La démocratie libérale n’est pas en danger

Alors que nos gouvernements s’acharnent à lutter contre la COVID-19, certains se sont déjà engagés dans la voie de la critique en remettant en question l’efficacité des régimes démocratiques à lutter contre la COVID-19. Pour d’autres, les mesures, jugées laxistes et faibles, des démocraties occidentales à l’égard de cette crise sanitaire témoignent d’un « naufrage civilisationnel » ; pour les démocraties européennes surtout, ce serait l’ultime confirmation de « leur faillite morale » qui, dans le contexte actuel, aura été renforcée par « des opinions scientifiques mal inspirées ».
Pour ma part, j’estime que les difficultés auxquelles font face nos gouvernements face à cette crise sanitaire ne sont pas un reflet de la faiblesse congénitale des démocraties libérales. Car les pesanteurs administratives et les contraintes du système de la santé ne suffisent pas pour juger de la valeur d’une démocratie libérale. Surtout, le manque de préparation de nos gouvernements face à ce grand imprévu du XXIe siècle qu’est la pandémie de la COVID-19 n’est en aucun cas le témoignage d’une décadence de la civilisation occidentale.

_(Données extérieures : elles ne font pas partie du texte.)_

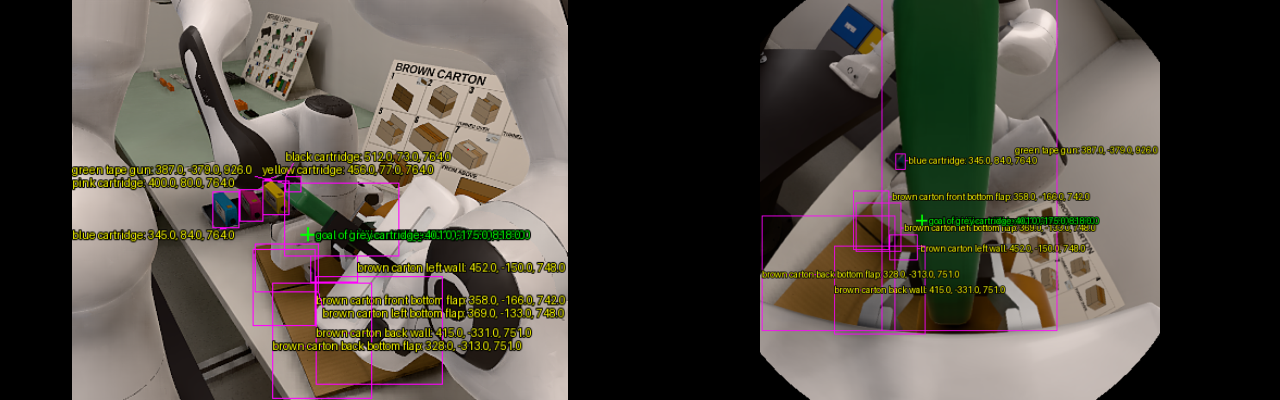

Peut-être que les démocraties occidentales s’y sont prises trop tard ; qu’au niveau 1 du risque, il aurait fallu imposer des mesures draconiennes et donc un confinement obligatoire de toute la population. Mais cette réaction timide et tardive ne peut servir de justification suffisante pour illustrer la supériorité, en temps de crise, des régimes autoritaires comme la Chine, comme le croient certains.
Faut-il rappeler que les mesures de confinement radical imposées par Pékin ont été la conséquence des critiques nationales et internationales à l’endroit de l’opacité dont a fait preuve le gouvernement chinois au début l’éclosion du virus à Wuhan ? De même, que la gestion autoritaire de la crise par la Chine ait été concluante ne signifie absolument pas que les populations et les médecins chinois aient consenti minimalement à la manière et aux stratégies mises en place pour endiguer la COVID-19.
Surtout qu’en Chine, la délibération collective est un péché dans un contexte où règne impitoyablement une contrainte à l’obéissance. Contrairement au régime démocratique libéral, où prévaut, justement, cet important équilibre entre l’autorité de l’État et les droits individuels.
Cet équilibre ne consacre aucunement la royauté de l’individu, au contraire, il vise à limiter l’impérium de l’État. Et surtout, il importe de le rappeler, la recherche d’un tel équilibre n’empêche pas, lorsque l’intérêt général est en cause, de limiter les droits individuels.
Sauf qu’en démocratie, et c’est là son incontestable privilège, c’est au moyen de la délibération que l’on procède et non par l’imposition d’une contrainte à l’obéissance. Il faut argumenter avec les citoyens avant de décider, parce que l’autorité politique est légitimée par la souveraineté du peuple : c’est exactement ce que font les démocraties libérales en ces temps d’inquiétudes sanitaires, et de manière exceptionnelle notre premier ministre François Legault.
La démocratie libérale est un régime de la moyenne, qui fuit l’excès et évite le manque. En ce sens, il implique une exigeante quête du juste milieu. C’est cette recherche de la moyenne que tentent nos gouvernements dans la guerre contre la COVID-19. Ils réussissent tant bien que mal. Mais la qualité d’un régime politique ne se mesure pas sur les effets à court terme. Il faut aussi prendre en compte la norme qui fait l’essence d’un régime.
Et, du moins depuis 1945, la norme des régimes libéraux, la liberté individuelle, montre la qualité et donc la supériorité, même en temps de crise, des sociétés démocratiques libérales. N’est-ce pas la preuve que relativement à la question de l’organisation politique et morale de la société, la civilisation occidentale demeure jusqu’à preuve de contraire la meilleure ? Ce qui menace justement la civilisation occidentale et la démocratie libérale, de nos jours, ce sont les discours décadentistes et l’empressement à en appeler à l’intérêt général sans égard aux principes de l’État de droit.